10. Uses SAY AGAIN when they need something repeated. "Repeat" or "please repeat" may be confused with "received."
11. Says the call sign of the station he/she is turning the contact over to, followed by their call sign, followed by OVER. (Same as K or KN in Morse.)
12. Allows a one-second pause before transmitting. (If you wait too long...someone may butt in and say something like: "it's been passed to you.")
13. Keeps their transmissions reasonably short.
14. Pays attention and practices "TLC"...("To Listen Carefully").
15. Knows where (s)he is located and knows how to effectively communicate that location to another station.
16. On 'phone says: "Say your location" or "What is your location?" Never: "What's your QTH?", "What's your 10-20", or (worse yet) "What's yer twenty?". (Note: Law enforcement uses the "10 code" and their own phonetics. Amateur, commercial, maritime, aeronautical and other operators use the ITU standard prowords.)
17. Stays in a net (and pays attention) unless checked in and checked out.
18. Does not ask another operator to "check me in" (to a net) unless he/she plans to remain in radio contact with the relaying station during a net period. Telephone, email, Internet and other landline circuit relays are not radio...and do not count. Nor does: "Check me in to the net tonight. I'm going bowling." This puts the other operator on the spot and is worthless.
19. NEVER whistles, says "hell - oh", or blows into a mic when transmitting. (Use a dummy load instead.)
20. NEVER keys down on a frequency that is in use to adjust an antenna matching unit, and NEVER fails to identify when tuning up or testing.
21. NEVER slurs his or her call sign when identifying in voice.

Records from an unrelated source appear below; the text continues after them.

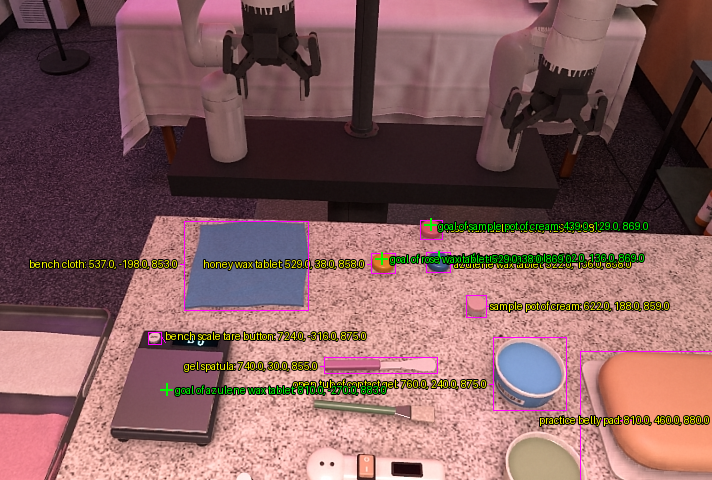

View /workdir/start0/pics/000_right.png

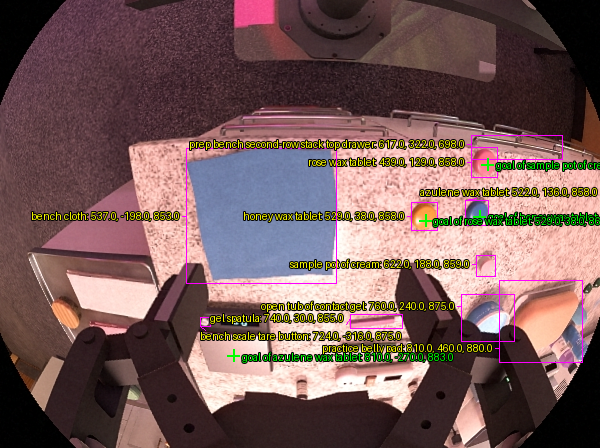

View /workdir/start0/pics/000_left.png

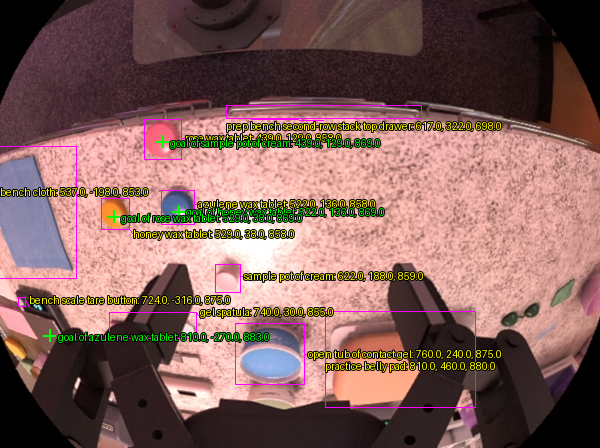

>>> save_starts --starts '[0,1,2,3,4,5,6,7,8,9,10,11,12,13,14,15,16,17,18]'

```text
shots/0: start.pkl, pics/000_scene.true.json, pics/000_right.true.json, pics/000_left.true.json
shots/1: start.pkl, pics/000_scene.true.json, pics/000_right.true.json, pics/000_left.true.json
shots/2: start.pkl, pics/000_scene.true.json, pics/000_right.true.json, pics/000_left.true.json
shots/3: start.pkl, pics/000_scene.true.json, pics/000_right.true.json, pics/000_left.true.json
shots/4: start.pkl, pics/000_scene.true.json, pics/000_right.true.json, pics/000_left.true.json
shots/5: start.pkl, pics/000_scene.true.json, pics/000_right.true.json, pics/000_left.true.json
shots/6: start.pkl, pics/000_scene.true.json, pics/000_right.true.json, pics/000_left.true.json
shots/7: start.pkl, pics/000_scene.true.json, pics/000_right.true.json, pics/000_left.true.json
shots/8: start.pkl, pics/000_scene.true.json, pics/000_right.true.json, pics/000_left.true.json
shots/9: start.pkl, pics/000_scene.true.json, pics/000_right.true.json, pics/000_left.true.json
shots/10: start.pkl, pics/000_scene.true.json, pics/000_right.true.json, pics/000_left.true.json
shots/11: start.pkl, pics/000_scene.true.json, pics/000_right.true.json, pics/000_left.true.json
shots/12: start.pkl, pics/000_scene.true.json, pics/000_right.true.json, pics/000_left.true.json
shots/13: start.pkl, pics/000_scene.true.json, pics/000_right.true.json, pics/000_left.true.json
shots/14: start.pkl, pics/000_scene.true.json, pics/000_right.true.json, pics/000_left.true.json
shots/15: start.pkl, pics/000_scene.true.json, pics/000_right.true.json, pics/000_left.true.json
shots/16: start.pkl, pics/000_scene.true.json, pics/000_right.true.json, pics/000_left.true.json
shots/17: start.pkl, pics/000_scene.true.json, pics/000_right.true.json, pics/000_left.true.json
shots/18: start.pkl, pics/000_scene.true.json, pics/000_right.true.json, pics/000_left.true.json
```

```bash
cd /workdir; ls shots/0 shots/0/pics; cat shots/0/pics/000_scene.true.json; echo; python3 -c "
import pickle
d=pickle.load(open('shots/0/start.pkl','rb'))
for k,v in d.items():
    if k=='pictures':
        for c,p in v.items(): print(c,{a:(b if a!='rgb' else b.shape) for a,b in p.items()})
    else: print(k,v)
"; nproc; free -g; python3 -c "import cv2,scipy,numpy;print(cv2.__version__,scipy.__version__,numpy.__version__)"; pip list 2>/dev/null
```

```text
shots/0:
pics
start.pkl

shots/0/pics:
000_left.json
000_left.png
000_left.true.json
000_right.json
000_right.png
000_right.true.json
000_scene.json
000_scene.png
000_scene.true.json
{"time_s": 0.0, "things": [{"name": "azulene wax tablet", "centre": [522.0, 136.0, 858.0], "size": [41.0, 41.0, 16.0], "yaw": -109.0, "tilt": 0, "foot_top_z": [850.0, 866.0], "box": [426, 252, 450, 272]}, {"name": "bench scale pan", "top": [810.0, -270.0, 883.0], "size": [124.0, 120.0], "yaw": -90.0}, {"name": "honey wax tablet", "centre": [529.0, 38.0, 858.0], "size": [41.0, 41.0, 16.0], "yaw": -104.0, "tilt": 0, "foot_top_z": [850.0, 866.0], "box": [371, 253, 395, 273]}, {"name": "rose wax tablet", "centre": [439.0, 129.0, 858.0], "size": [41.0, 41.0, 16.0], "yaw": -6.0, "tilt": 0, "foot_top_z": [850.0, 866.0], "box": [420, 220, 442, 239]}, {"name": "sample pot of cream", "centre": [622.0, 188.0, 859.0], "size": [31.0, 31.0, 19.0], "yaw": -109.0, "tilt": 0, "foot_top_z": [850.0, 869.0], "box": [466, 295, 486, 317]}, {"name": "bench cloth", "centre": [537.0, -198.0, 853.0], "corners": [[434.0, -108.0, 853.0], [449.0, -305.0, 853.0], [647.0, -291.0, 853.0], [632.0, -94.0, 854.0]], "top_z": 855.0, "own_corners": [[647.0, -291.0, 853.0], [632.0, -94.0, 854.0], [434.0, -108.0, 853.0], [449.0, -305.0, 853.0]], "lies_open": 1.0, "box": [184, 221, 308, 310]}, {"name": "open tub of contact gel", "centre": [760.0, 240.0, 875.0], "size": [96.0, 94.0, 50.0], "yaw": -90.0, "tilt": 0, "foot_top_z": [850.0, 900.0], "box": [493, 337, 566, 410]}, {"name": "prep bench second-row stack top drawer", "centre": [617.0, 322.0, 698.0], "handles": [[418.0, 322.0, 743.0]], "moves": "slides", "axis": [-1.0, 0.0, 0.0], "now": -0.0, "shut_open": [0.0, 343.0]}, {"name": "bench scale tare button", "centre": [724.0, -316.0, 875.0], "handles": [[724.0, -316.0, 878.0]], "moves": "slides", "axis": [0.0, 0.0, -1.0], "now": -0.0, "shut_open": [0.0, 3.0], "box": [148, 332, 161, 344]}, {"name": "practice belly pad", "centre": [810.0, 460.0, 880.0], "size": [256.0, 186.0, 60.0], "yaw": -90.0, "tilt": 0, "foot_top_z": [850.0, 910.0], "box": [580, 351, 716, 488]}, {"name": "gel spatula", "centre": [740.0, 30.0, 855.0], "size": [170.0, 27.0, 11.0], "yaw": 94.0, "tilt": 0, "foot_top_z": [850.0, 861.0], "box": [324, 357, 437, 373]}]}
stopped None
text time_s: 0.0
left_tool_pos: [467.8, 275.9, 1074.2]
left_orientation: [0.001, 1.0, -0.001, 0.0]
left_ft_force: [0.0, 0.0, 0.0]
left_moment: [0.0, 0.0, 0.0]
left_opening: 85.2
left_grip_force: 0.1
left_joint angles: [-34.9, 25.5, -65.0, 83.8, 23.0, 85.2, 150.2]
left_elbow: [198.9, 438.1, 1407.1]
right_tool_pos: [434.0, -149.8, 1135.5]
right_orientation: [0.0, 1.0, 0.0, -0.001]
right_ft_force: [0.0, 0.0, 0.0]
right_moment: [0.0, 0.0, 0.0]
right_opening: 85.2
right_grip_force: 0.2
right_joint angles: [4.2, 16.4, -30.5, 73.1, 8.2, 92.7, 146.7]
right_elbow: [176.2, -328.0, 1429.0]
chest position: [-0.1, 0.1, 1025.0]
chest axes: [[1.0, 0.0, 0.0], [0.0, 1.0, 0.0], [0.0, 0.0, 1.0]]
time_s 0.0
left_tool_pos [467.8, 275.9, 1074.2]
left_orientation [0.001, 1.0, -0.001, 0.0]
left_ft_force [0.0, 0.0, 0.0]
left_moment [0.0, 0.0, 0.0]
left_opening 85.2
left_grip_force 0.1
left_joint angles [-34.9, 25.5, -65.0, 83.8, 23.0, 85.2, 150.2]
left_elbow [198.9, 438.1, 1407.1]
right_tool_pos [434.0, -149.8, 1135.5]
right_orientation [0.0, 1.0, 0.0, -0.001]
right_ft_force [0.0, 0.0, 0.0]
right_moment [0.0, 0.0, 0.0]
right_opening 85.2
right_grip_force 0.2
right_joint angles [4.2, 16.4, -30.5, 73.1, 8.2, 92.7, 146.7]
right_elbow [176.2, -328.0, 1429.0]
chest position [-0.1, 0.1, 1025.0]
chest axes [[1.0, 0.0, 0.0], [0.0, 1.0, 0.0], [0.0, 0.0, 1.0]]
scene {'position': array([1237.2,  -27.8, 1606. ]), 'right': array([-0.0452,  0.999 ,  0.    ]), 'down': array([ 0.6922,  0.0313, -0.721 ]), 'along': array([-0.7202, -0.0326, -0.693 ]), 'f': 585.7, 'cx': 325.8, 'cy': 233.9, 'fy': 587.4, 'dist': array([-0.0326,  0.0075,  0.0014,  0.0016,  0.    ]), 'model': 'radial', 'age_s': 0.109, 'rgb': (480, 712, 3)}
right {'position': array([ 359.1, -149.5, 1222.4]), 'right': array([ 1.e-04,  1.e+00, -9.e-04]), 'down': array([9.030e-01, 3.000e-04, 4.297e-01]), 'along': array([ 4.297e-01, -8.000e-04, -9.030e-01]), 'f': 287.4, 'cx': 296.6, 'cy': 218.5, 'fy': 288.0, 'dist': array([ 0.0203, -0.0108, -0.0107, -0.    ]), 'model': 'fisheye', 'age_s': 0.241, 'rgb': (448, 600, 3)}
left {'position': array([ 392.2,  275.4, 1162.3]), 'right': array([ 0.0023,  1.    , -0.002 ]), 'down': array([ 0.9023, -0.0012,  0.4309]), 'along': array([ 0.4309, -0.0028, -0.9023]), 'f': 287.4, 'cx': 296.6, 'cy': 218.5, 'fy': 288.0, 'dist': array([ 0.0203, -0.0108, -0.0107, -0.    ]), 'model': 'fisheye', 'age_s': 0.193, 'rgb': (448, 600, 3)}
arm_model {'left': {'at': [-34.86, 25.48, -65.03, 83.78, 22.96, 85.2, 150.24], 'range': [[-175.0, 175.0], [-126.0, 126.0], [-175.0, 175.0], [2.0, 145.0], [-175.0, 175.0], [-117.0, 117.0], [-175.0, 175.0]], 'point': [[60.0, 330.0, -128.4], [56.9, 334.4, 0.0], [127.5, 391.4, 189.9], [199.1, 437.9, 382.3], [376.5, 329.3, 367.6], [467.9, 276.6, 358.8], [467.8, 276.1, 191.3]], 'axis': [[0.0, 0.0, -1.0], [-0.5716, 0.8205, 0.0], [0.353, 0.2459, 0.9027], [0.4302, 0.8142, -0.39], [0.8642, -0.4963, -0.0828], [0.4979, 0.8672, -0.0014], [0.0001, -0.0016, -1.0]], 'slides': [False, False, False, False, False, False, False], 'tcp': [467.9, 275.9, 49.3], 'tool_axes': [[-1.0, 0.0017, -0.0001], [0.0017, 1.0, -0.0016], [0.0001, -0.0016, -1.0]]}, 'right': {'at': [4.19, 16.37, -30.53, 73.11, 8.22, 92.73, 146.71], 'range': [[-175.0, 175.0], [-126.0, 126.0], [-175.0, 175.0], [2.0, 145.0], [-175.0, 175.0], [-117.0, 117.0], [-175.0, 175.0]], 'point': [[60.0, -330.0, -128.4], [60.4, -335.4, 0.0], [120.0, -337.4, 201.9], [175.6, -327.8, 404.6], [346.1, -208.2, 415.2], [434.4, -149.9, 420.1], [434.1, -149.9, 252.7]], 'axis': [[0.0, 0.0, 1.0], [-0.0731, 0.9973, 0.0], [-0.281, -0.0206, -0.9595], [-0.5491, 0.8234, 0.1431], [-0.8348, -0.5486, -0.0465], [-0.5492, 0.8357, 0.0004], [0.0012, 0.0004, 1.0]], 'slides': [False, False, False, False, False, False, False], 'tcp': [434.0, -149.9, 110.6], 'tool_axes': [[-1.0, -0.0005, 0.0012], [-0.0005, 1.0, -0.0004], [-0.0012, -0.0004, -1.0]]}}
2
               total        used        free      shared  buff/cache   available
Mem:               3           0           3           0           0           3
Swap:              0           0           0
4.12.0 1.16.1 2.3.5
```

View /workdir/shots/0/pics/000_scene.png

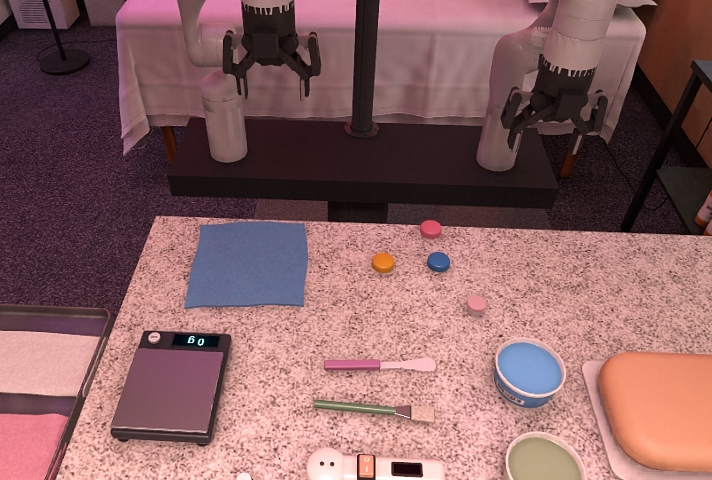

22. NEVER "quick keys." On 'phone, always allow a pause of 0.5 to 1.0 seconds before PTT in order to allow another station break in. Then allow another 0.5 to 1.0 seconds before speaking. (This prevents cutting off the first few letters or words of your transmission.)
23. NEVER transmits using excessive power.
24. ALWAYS identifies at the end of each communication, and at least every ten minutes during a communication. (Part 97.119)
25. ALWAYS remains courteous and respectful of others on the air. (Even if the other operator is "a world class lid".)
Here are some transmissions that have actually been heard...during public service nets:
(After "doubling" on a net control station.): "Net? Is there a net on? What time is it? What frequency am I on?"
"BREAK!" (NCS says): "Go ahead". The "breaker" then asks: "Is the club breakfast this Saturday or next?"
"Uhh, in...Juarez!"
"Uhh, in...José."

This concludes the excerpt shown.